Larry, DeBoer, Purdue Agricultural Economist. His column appears in Indiana newspapers.

Our economic expansion started in July 2009, so it's 70 months old and counting. Since the end of World War II, the average expansion has lasted 58 months. That makes our expansion a whole year older than average. Is ours an elderly expansion, about to enter the December of its years? Are its days numbered?

The economies of the 1940s through the 1970s don't have much do with us. In the 1940s and '50s, the manufacturing-heavy U.S. economy reigned supreme in the post-war world. In the 1960s and '70s, inflation rose to double digits with war, oil price hikes and bad policy choices. We shouldn't measure today's expansion against economies so different from ours.

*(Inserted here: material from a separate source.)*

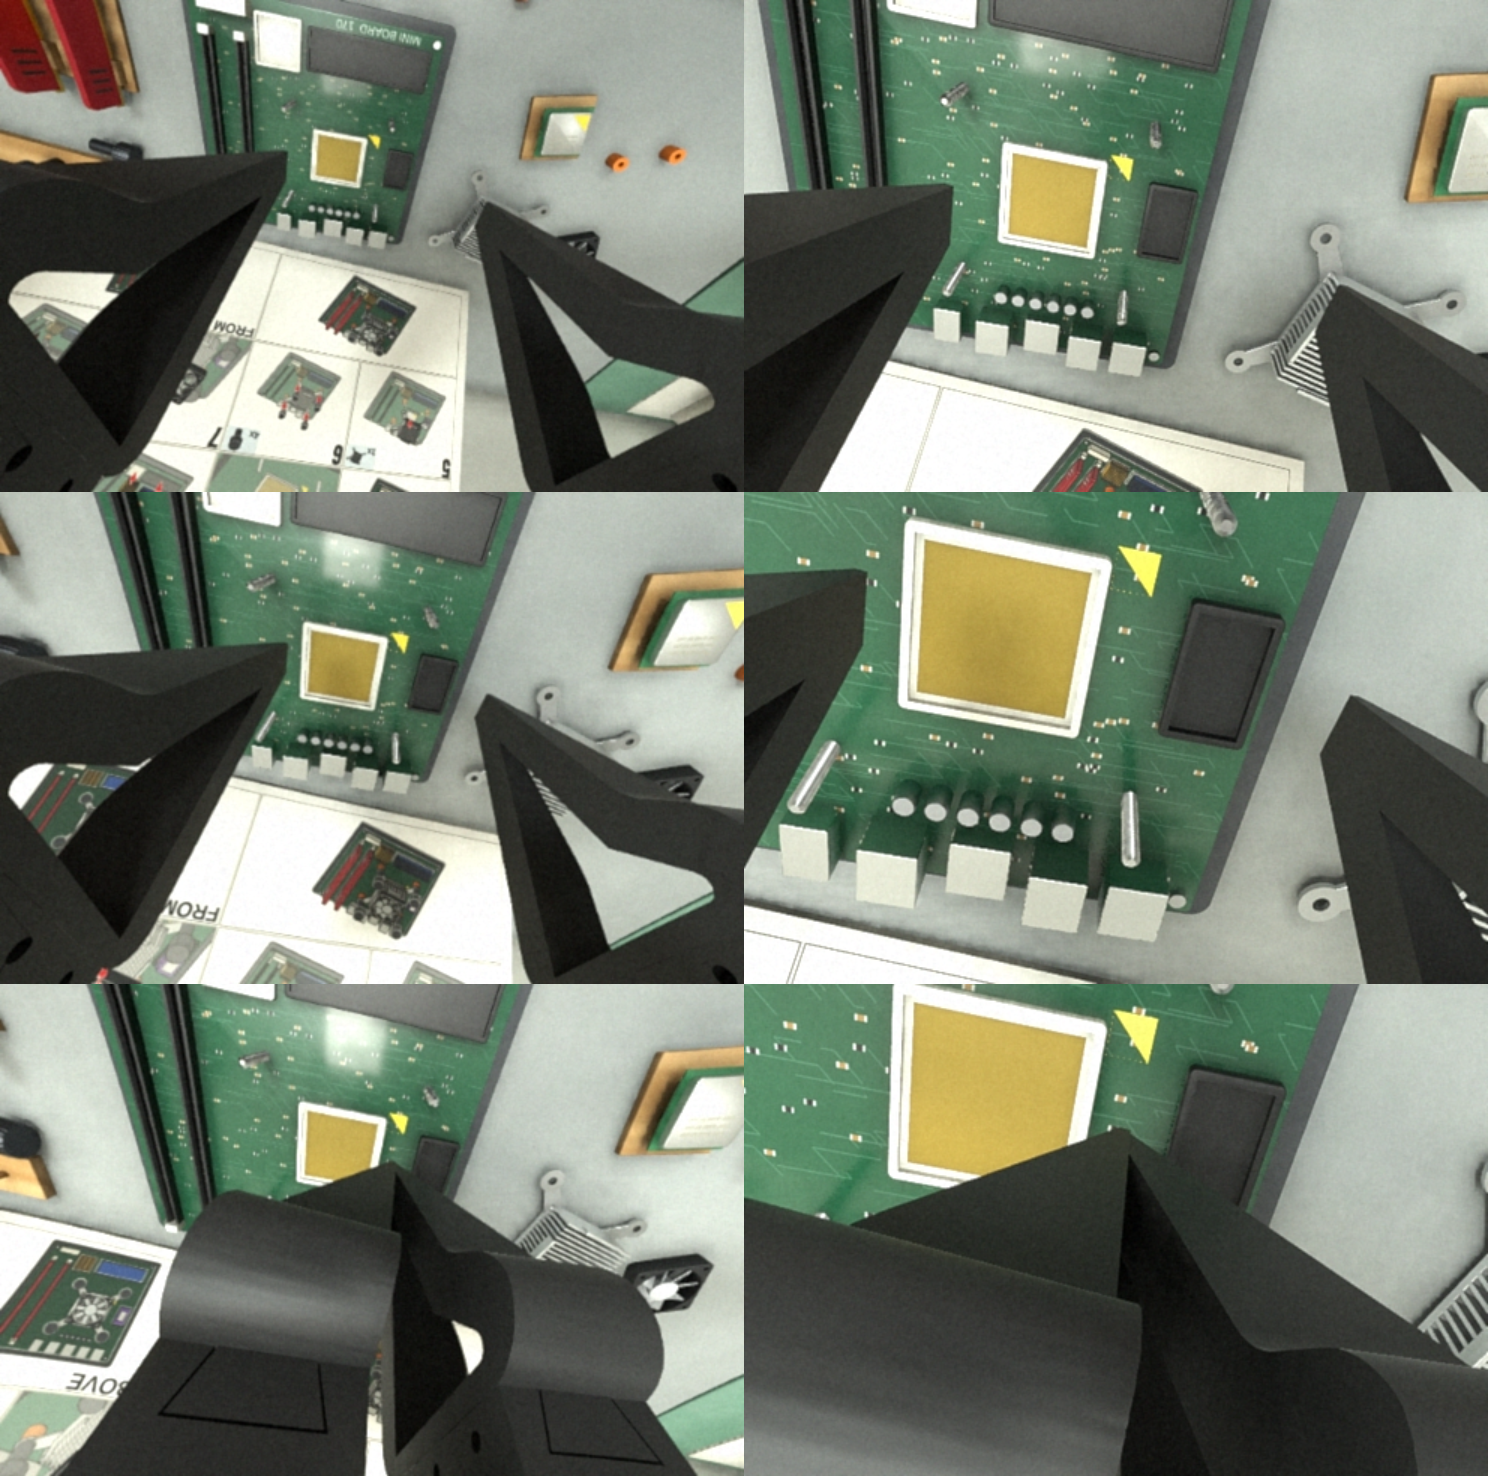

Instead, let's compare to the expansions since the 1980s. There have been three, and they lasted an average of 95 months. By that measure our 70-month-old expansion is still young – two years younger than average. Barely middle-aged.

Here's what we expect as expansions get older. The labor market nears full employment, so there are fewer unemployed people searching for work. Growth then depends on new workers entering the labor force as they graduate from high school or college. Growth slows down a bit.

With fewer people searching for work, businesses that want to expand have to offer higher wages and benefits to attract employees from other firms, or get people to leave home, school or retirement. The higher costs of doing business begin to increase the inflation rate.

Expanding businesses want to borrow more money, so banks begin to raise interest rates. And the Federal Reserve sees inflation rising, or worries that it might rise, so it pushes interest rates higher, too.

How does our expansion compare to this story? We're barely there. Growth has been slow, but it doesn't seem to have slowed from its post-recession pace yet. The unemployment rate is down to 5 percent, but we suspect that there are a large number of workers who could enter the labor force if the opportunities were there. Wages may be starting to rise, but they haven't increased very much.

If we ignore the effects of oil prices, the "core" inflation rate has reached 2 percent. That's the Federal Reserve's target rate. So the Fed increased its federal funds interest rate by a quarter point back in December and may hike rates a little more over the next year.

Our expansion isn't that old and doesn't show many signs of aging. And besides, expansions usually don't die from old age; they die from shocks.

The 1980s' expansion ended when the savings and loan crisis reduced lending, the Fed hiked interest rates to hold down inflation, and then the Gulf War began. At the end of the 1990s' expansion we saw a rise in oil prices, a rise in interest rates, and the crash of the dot-com boom. But it took the tragedy of 9/11 to cause a recession, with the disruptions to financial markets and travel. The 2000s' expansion ended with the real estate bust and the collapse of the financial structure built on sub-prime mortgages.

Are there any shocks like this on the horizon that could end our barely middle-aged expansion? That's a silly question. They're called "shocks" because they're unanticipated. We won't know what they are until they happen.

But oil and China seem to be the two shocks-in-waiting. Low oil prices help consumers, but they hurt oil producers, and the U.S. is a big oil producer now. A lot of investments in U.S. oil were made back when oil prices were high. Now prices are low, and many of those investments look bad.

China's growth has slowed, so exports to China are down. That has weakened economies all over the world, but the bigger worry is in financial markets. If loans to companies doing business in China aren't repaid or the Chinese currency crashes, financial markets could be in trouble.

Expansions may be more vulnerable to shocks as they age, with tighter credit and slower growth. Our expansion doesn't show many signs of aging. And the last three expansions died from shocks, not old age. Unless we see a couple of pretty severe shocks, our expansion should be good for a few more years.